On 12/09/16 14:00 +0300, Ville Voutilainen wrote:
On 12 September 2016 at 13:41, Jonathan Wakely <jwak...@redhat.com> wrote:
+  template<typename _Pred>
+    struct __is_std_equal_to : std::false_type { };
+
+  template<>
+    struct __is_std_equal_to<std::equal_to<void>> : std::true_type { };


Is there a reason I didn't use an alias template or variable template here?

 template<typename _Pred>
   using __is_std_equal_to = is_same<equal_to<void>, _Pred>;

That avoids defining a new class template.
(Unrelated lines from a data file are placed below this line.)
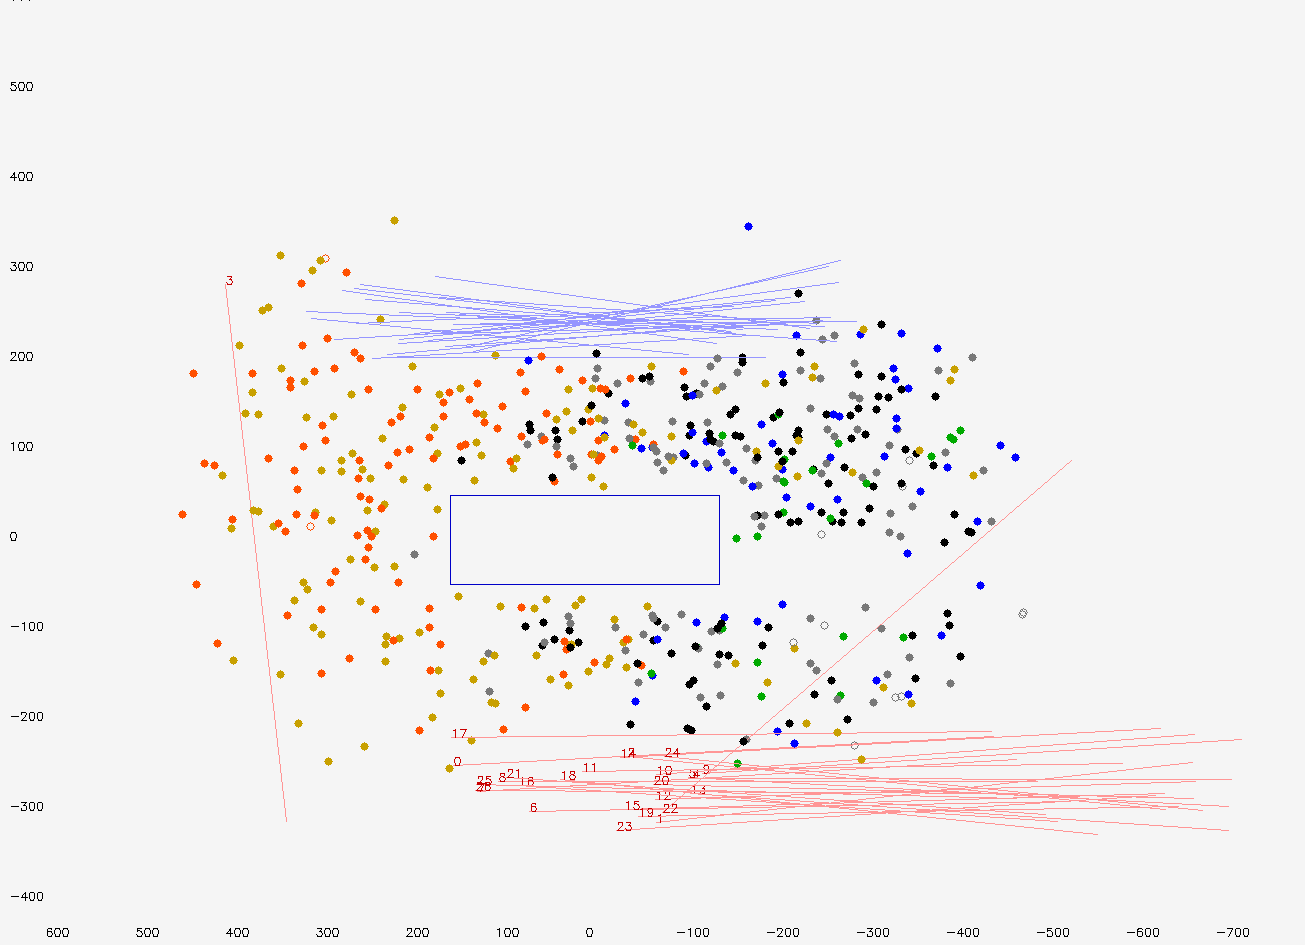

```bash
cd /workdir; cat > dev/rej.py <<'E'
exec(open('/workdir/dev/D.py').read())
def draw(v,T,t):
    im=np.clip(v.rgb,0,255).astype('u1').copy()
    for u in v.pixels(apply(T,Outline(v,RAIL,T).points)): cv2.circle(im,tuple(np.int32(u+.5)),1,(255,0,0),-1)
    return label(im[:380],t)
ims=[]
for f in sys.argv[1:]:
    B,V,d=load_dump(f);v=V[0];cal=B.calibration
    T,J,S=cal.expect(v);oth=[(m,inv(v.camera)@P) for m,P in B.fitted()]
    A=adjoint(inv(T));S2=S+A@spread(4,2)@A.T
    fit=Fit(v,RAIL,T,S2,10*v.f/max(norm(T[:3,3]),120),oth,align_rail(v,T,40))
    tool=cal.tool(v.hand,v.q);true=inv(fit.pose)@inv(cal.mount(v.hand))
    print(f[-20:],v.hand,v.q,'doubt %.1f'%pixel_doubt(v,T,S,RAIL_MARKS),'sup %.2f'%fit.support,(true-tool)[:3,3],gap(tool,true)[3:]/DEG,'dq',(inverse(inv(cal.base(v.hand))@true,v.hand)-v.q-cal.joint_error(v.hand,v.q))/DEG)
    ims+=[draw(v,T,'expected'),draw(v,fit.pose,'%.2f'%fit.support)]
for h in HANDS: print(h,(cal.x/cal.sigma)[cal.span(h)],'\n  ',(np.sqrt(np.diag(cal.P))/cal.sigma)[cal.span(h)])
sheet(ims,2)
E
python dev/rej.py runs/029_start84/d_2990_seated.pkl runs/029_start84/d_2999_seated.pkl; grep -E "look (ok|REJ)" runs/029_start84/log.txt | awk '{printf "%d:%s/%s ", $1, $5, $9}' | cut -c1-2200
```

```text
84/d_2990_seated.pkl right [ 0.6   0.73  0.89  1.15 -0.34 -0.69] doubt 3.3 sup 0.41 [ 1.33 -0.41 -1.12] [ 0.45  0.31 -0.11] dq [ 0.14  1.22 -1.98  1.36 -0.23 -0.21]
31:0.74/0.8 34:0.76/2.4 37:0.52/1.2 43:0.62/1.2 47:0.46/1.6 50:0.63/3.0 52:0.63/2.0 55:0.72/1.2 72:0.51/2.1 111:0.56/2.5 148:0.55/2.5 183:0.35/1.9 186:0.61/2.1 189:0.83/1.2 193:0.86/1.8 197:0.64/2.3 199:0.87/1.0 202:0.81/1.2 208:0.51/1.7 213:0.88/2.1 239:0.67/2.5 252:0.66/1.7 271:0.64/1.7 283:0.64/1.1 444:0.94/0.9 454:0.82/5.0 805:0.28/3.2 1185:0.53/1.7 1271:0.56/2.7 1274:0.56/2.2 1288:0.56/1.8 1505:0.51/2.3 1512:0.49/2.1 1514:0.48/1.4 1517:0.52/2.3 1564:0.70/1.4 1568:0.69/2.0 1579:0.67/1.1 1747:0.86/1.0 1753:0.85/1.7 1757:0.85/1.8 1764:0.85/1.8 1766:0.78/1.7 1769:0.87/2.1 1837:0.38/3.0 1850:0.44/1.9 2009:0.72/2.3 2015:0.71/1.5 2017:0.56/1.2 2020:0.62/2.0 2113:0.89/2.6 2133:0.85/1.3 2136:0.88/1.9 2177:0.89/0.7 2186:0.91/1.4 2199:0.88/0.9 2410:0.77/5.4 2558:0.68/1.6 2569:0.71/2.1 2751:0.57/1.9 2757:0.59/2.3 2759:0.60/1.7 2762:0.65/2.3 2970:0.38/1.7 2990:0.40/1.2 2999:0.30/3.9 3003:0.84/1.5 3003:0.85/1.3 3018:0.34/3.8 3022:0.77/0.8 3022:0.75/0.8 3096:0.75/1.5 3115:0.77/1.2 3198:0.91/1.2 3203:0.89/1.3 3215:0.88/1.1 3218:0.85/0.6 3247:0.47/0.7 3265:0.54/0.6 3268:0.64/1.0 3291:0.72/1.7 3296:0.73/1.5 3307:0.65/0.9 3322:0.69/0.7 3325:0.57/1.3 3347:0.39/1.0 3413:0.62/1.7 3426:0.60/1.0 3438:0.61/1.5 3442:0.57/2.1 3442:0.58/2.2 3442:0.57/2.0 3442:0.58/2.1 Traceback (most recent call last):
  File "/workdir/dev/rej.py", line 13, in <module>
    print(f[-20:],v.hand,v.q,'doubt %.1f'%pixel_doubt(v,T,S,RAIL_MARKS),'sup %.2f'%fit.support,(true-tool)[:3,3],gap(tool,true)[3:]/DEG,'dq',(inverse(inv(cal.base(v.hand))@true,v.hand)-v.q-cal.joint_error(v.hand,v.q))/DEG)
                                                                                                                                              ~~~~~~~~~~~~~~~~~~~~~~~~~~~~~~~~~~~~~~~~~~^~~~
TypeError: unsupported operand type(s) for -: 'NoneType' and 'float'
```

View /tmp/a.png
I don't know whether that's a practical difference, the alias is
shorter of course.

It's considerably lighter in terms of compilation cost. Defining a new
primary template adds more overhead than an alias template that uses
an already defined template.

+  // Use __boyer_moore_array_base when pattern consists of narrow
characters
+  // and uses std::equal_to as the predicate.
+  template<typename _RAIter, typename _Hash, typename _Pred,
+           typename _Val = typename iterator_traits<_RAIter>::value_type,
+          typename _Diff = typename
iterator_traits<_RAIter>::difference_type>
+    using __boyer_moore_base_t
+      = std::conditional_t<sizeof(_Val) == 1 && is_integral<_Val>::value
+                          && __is_std_equal_to<_Pred>::value,


Could be __and_<is_integral<_Val>, __is_std_equal_to<_Pred>>::value
but it doesn't make a lot of difference.

I didn't change any of those parts in the patch, I intentionally
avoided such changes.

OK, that makes sense.

std::get<1>(_M_m)));
+         return std::make_pair(__first_ret, __second_ret);


This could be simply return { __first_ret, __second_ret };

That doesn't mean exactly the same thing. I can potentially concoct
evil code for which the result
is different with such a return and make_pair.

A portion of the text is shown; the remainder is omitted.